Говоря о заслугах и месте Вельтмана в истории изучения «славянской мифологии» и славяноведении в целом, надо учитывать не только сделанные им наблюдения и выводы, не только то, что он одним из первых широко использовал исторический и сравнительный методы, но и влияние, оказанное его личностью и трудами на формирование исследовательского сознания, школы русских славяноведов, историков языка, общественной мысли, культуры.

Пример Вельтмана увлекает молодого И. И. Срезневского, который пишет своей матери: «Вельтман… пишет несравненно лучше, чем говорит, но говорит умно, весело и задумчиво вместе, добр, прост, окружен книгами, беспрерывно работает, чем и живет». «И прежде всего о Вельтмане… Я сознавал в нем великое дарование, – я нашел в нем – истинно доброго человека, душу, которая рада найти сочувствие с другою душею, душу художника и – Русского Человека… Я не в состоянии забыть его, не в состоянии не быть его поклонником». А позже Срезневский – уже крупнейший филолог – создаст свой знаменитый «Словарь Древне-русского языка».

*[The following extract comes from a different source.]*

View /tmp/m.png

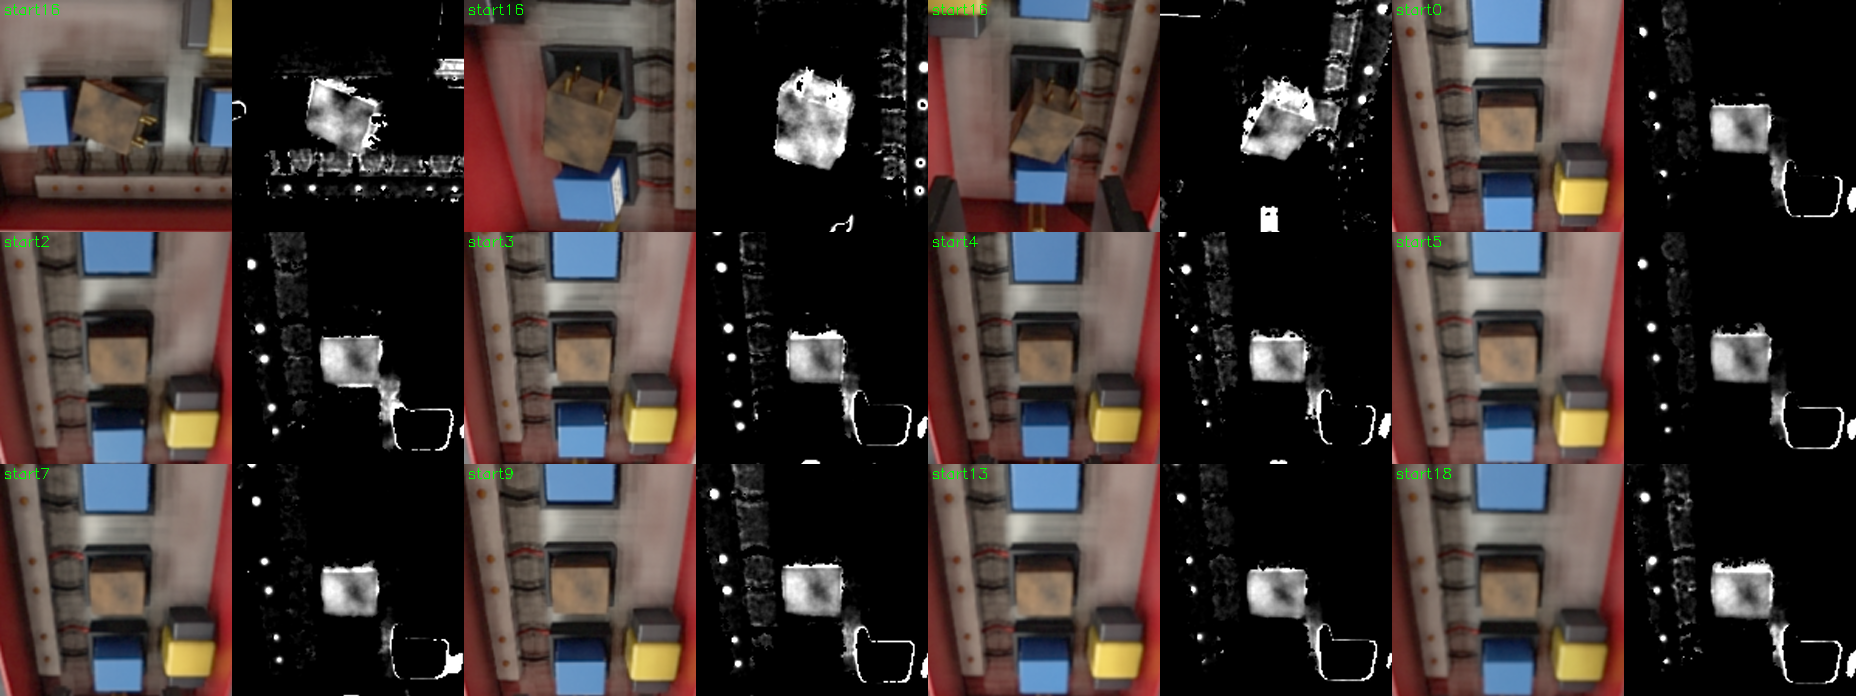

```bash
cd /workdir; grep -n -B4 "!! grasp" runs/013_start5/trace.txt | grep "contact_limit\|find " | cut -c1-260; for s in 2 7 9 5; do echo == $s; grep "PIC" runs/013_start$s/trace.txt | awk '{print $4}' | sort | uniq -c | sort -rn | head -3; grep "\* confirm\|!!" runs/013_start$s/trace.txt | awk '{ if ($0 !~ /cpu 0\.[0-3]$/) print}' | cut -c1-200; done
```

Срезневскому вторит будущий крупный знаток русских сказок А. Н. Афанасьев. «Кроме искреннего моего уважения к Вашему таланту, и прежнего и нынешнего, – пишет он автору „Светославича“, – я в Вас просто влюблен; Ваш прием очаровал меня, Ваша беседа всегда услаждала душу мою…»[398] Вполне возможно, что увлекательные изыскания Вельтмана сыграли какую-то роль в том, что А. H. Афанасьев обратился к изучению русской мифологии, подготовив и издав наиболее полный свод наших сказок.